25 февраля отправился второй поезд, а 27 февраля – третий, набранные из тех, кто до конца изголодался, кому нечего было терять и на кого произвели впечатление слова "хорошо", "хорошее", "хорошие", повторяющиеся в объявлении пять раз, а также и этот фантастический вагон с колбасами и ветчиной. [Продемонстрировать его – это была куда более удачная мысль, чем горячие призывы к патриотизму, подозрительно похожие на советские: что, мол, настоящие патриоты почему-то всегда должны оставлять родную землю и ехать тяжко работать черт-те-куда.]
Весь март печатались объявления огромными буквами:
ГЕРМАНИЯ ПРИЗЫВАЕТ ВАС!
Поезжайте в прекрасную Германию!
100 000 украинцев работают уже в свободной
Германии. А ты?*)
*) "Новое украинское слово", 3 марта 1942 г.

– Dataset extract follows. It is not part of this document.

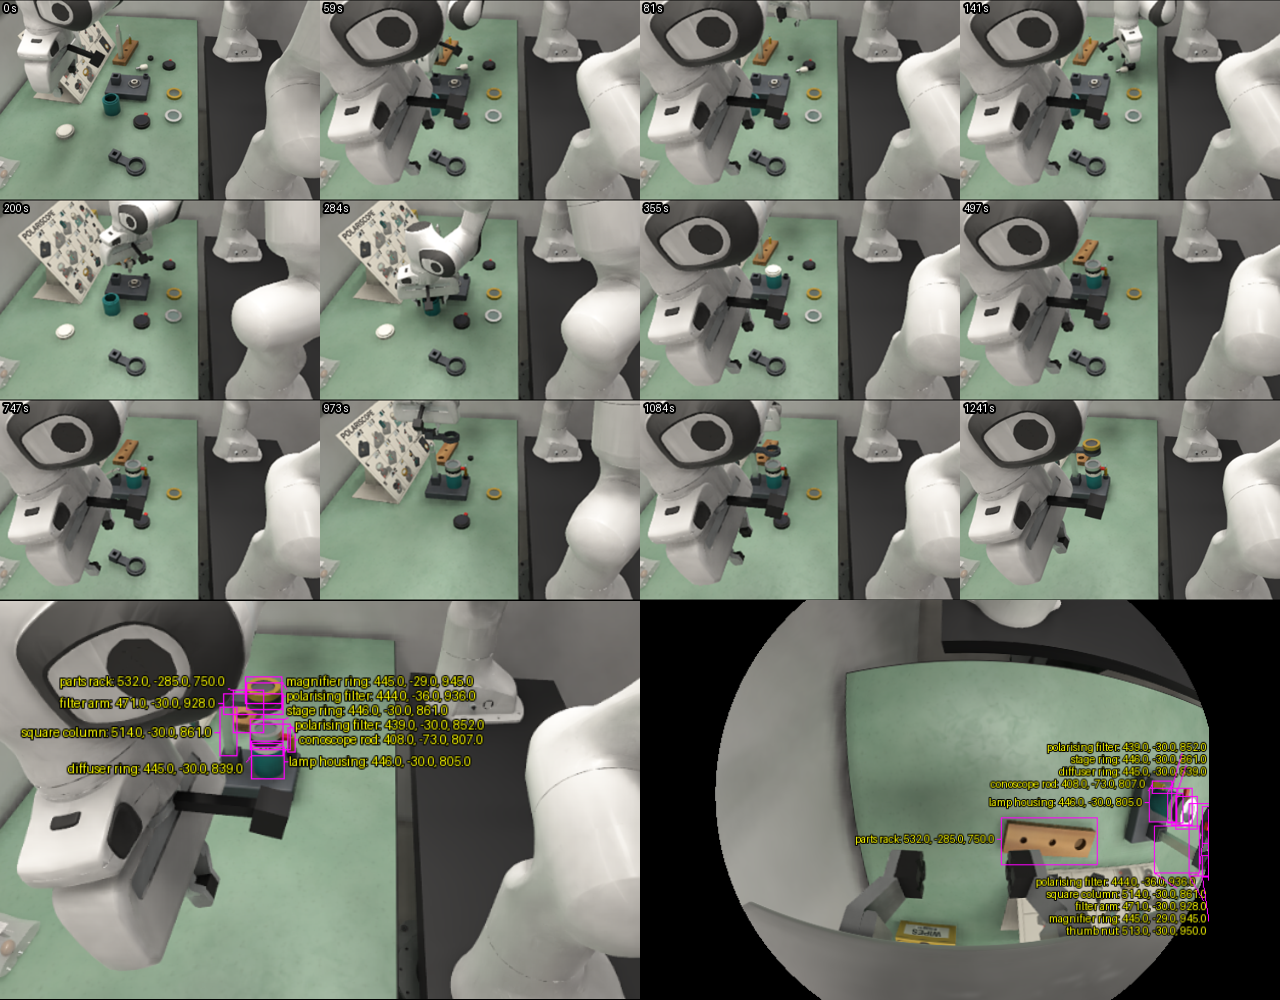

Вы должны радоваться, что можете выехать в Германию. Там вы будете работать вместе с рабочими других европейских стран и тем самым поможете выиграть войну против врагов всего мира – жидов и большевиков.**)
**) Там же, 14 апреля 1942 г.
Но вот пришли первые письма из Германии, и они произвели впечатление разорвавшихся снарядов. Из них было вырезано ножницами почти всё, кроме "Здравствуйте" и "До свидания", или же густо замазано тушью. Из рук в руки пошло письмо с фразой, которую цензура не поняла: "Живем прекрасно, как наш Полкан, разве что чуть хуже".
По домам понесли повестки. Биржа труда помещалась в здании Художественного института у Сенного базара; это стало вторым проклятым местом после Бабьего Яра.
Попавшие туда, не возвращались. Там стояли крик и плач, паспорта отбирались, в них ставили штамп "ДОБРОВОЛЬНО", люди поступали в пересыльный лагерь, где неделями ждали отправки, а с вокзала под оркестры отходили поезда один за другим.